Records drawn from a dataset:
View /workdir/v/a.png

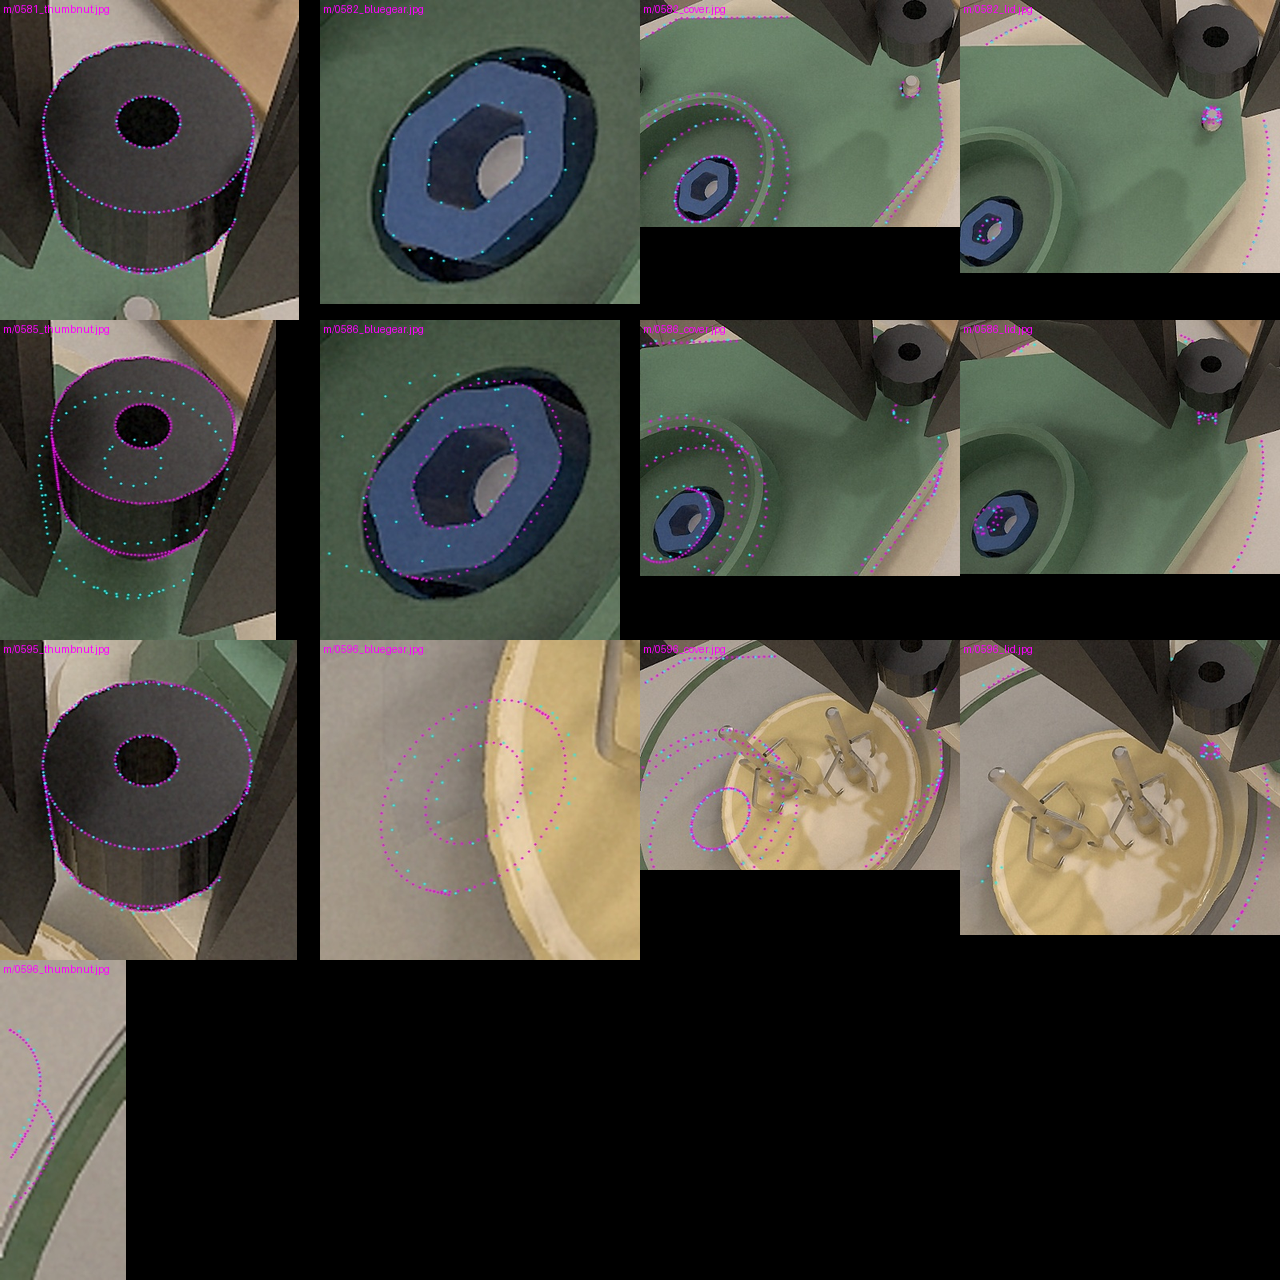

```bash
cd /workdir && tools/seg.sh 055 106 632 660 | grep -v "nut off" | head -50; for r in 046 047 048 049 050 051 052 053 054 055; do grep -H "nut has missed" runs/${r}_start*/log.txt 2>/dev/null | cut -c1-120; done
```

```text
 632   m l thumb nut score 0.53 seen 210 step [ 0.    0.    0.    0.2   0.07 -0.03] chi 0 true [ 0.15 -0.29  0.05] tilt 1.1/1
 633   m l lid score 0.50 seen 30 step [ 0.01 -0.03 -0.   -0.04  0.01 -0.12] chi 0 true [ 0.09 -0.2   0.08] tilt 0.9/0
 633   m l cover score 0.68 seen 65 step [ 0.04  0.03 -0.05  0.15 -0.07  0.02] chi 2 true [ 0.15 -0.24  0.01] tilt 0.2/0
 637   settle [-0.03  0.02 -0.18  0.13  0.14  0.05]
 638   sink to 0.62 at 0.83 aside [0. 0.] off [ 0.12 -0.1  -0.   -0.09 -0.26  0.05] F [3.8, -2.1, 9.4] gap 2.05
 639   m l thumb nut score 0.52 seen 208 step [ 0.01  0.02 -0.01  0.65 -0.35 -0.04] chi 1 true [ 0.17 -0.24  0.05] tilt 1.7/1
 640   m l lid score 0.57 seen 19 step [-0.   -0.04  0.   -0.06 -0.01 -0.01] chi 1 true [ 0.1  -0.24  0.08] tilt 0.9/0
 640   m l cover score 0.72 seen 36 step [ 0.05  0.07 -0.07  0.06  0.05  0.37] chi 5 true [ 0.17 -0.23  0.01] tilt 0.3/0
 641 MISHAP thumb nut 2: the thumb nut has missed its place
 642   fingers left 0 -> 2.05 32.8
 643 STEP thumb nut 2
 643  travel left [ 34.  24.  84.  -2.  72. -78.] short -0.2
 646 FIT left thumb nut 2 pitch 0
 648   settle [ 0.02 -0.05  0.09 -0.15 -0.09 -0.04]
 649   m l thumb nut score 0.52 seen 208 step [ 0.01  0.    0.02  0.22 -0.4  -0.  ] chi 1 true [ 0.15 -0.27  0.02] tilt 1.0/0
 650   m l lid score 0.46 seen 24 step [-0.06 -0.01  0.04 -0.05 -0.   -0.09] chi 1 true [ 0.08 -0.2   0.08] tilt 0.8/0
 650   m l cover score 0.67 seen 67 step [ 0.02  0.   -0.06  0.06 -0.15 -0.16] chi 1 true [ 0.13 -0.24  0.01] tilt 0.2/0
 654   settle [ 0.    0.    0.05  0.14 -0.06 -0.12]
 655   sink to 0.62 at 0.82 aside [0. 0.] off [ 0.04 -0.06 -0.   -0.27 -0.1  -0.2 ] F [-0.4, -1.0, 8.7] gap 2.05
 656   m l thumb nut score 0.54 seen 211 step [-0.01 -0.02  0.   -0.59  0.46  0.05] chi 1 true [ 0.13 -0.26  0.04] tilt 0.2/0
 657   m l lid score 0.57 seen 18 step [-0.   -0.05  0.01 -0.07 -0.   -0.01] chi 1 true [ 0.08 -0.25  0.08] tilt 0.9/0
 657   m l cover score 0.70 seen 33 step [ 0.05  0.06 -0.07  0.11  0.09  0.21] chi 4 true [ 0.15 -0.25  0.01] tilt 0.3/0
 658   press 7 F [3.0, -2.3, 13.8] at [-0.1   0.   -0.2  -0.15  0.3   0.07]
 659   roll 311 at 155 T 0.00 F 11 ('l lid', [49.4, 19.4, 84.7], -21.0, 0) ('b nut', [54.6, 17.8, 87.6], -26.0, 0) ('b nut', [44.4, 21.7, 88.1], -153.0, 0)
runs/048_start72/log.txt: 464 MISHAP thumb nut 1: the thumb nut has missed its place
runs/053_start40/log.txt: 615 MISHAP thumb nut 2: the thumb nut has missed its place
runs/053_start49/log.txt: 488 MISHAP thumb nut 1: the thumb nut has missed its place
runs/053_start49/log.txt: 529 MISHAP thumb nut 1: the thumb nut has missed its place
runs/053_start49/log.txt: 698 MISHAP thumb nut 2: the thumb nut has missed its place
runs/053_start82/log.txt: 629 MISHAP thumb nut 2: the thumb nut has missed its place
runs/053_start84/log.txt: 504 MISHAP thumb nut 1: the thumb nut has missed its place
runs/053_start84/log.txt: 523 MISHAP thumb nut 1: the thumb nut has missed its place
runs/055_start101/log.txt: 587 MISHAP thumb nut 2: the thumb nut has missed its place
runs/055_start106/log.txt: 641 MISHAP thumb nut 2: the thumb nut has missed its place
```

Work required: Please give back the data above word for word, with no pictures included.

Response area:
View /workdir/v/a.png


```bash
cd /workdir && tools/seg.sh 055 106 632 660 | grep -v "nut off" | head -50; for r in 046 047 048 049 050 051 052 053 054 055; do grep -H "nut has missed" runs/${r}_start*/log.txt 2>/dev/null | cut -c1-120; done
```

```text
 632   m l thumb nut score 0.53 seen 210 step [ 0.    0.    0.    0.2   0.07 -0.03] chi 0 true [ 0.15 -0.29  0.05] tilt 1.1/1
 633   m l lid score 0.50 seen 30 step [ 0.01 -0.03 -0.   -0.04  0.01 -0.12] chi 0 true [ 0.09 -0.2   0.08] tilt 0.9/0
 633   m l cover score 0.68 seen 65 step [ 0.04  0.03 -0.05  0.15 -0.07  0.02] chi 2 true [ 0.15 -0.24  0.01] tilt 0.2/0
 637   settle [-0.03  0.02 -0.18  0.13  0.14  0.05]
 638   sink to 0.62 at 0.83 aside [0. 0.] off [ 0.12 -0.1  -0.   -0.09 -0.26  0.05] F [3.8, -2.1, 9.4] gap 2.05
 639   m l thumb nut score 0.52 seen 208 step [ 0.01  0.02 -0.01  0.65 -0.35 -0.04] chi 1 true [ 0.17 -0.24  0.05] tilt 1.7/1
 640   m l lid score 0.57 seen 19 step [-0.   -0.04  0.   -0.06 -0.01 -0.01] chi 1 true [ 0.1  -0.24  0.08] tilt 0.9/0
 640   m l cover score 0.72 seen 36 step [ 0.05  0.07 -0.07  0.06  0.05  0.37] chi 5 true [ 0.17 -0.23  0.01] tilt 0.3/0
 641 MISHAP thumb nut 2: the thumb nut has missed its place
 642   fingers left 0 -> 2.05 32.8
 643 STEP thumb nut 2
 643  travel left [ 34.  24.  84.  -2.  72. -78.] short -0.2
 646 FIT left thumb nut 2 pitch 0
 648   settle [ 0.02 -0.05  0.09 -0.15 -0.09 -0.04]
 649   m l thumb nut score 0.52 seen 208 step [ 0.01  0.    0.02  0.22 -0.4  -0.  ] chi 1 true [ 0.15 -0.27  0.02] tilt 1.0/0
 650   m l lid score 0.46 seen 24 step [-0.06 -0.01  0.04 -0.05 -0.   -0.09] chi 1 true [ 0.08 -0.2   0.08] tilt 0.8/0
 650   m l cover score 0.67 seen 67 step [ 0.02  0.   -0.06  0.06 -0.15 -0.16] chi 1 true [ 0.13 -0.24  0.01] tilt 0.2/0
 654   settle [ 0.    0.    0.05  0.14 -0.06 -0.12]
 655   sink to 0.62 at 0.82 aside [0. 0.] off [ 0.04 -0.06 -0.   -0.27 -0.1  -0.2 ] F [-0.4, -1.0, 8.7] gap 2.05
 656   m l thumb nut score 0.54 seen 211 step [-0.01 -0.02  0.   -0.59  0.46  0.05] chi 1 true [ 0.13 -0.26  0.04] tilt 0.2/0
 657   m l lid score 0.57 seen 18 step [-0.   -0.05  0.01 -0.07 -0.   -0.01] chi 1 true [ 0.08 -0.25  0.08] tilt 0.9/0
 657   m l cover score 0.70 seen 33 step [ 0.05  0.06 -0.07  0.11  0.09  0.21] chi 4 true [ 0.15 -0.25  0.01] tilt 0.3/0
 658   press 7 F [3.0, -2.3, 13.8] at [-0.1   0.   -0.2  -0.15  0.3   0.07]
 659   roll 311 at 155 T 0.00 F 11 ('l lid', [49.4, 19.4, 84.7], -21.0, 0) ('b nut', [54.6, 17.8, 87.6], -26.0, 0) ('b nut', [44.4, 21.7, 88.1], -153.0, 0)
runs/048_start72/log.txt: 464 MISHAP thumb nut 1: the thumb nut has missed its place
runs/053_start40/log.txt: 615 MISHAP thumb nut 2: the thumb nut has missed its place
runs/053_start49/log.txt: 488 MISHAP thumb nut 1: the thumb nut has missed its place
runs/053_start49/log.txt: 529 MISHAP thumb nut 1: the thumb nut has missed its place
runs/053_start49/log.txt: 698 MISHAP thumb nut 2: the thumb nut has missed its place
runs/053_start82/log.txt: 629 MISHAP thumb nut 2: the thumb nut has missed its place
runs/053_start84/log.txt: 504 MISHAP thumb nut 1: the thumb nut has missed its place
runs/053_start84/log.txt: 523 MISHAP thumb nut 1: the thumb nut has missed its place
runs/055_start101/log.txt: 587 MISHAP thumb nut 2: the thumb nut has missed its place
runs/055_start106/log.txt: 641 MISHAP thumb nut 2: the thumb nut has missed its place
```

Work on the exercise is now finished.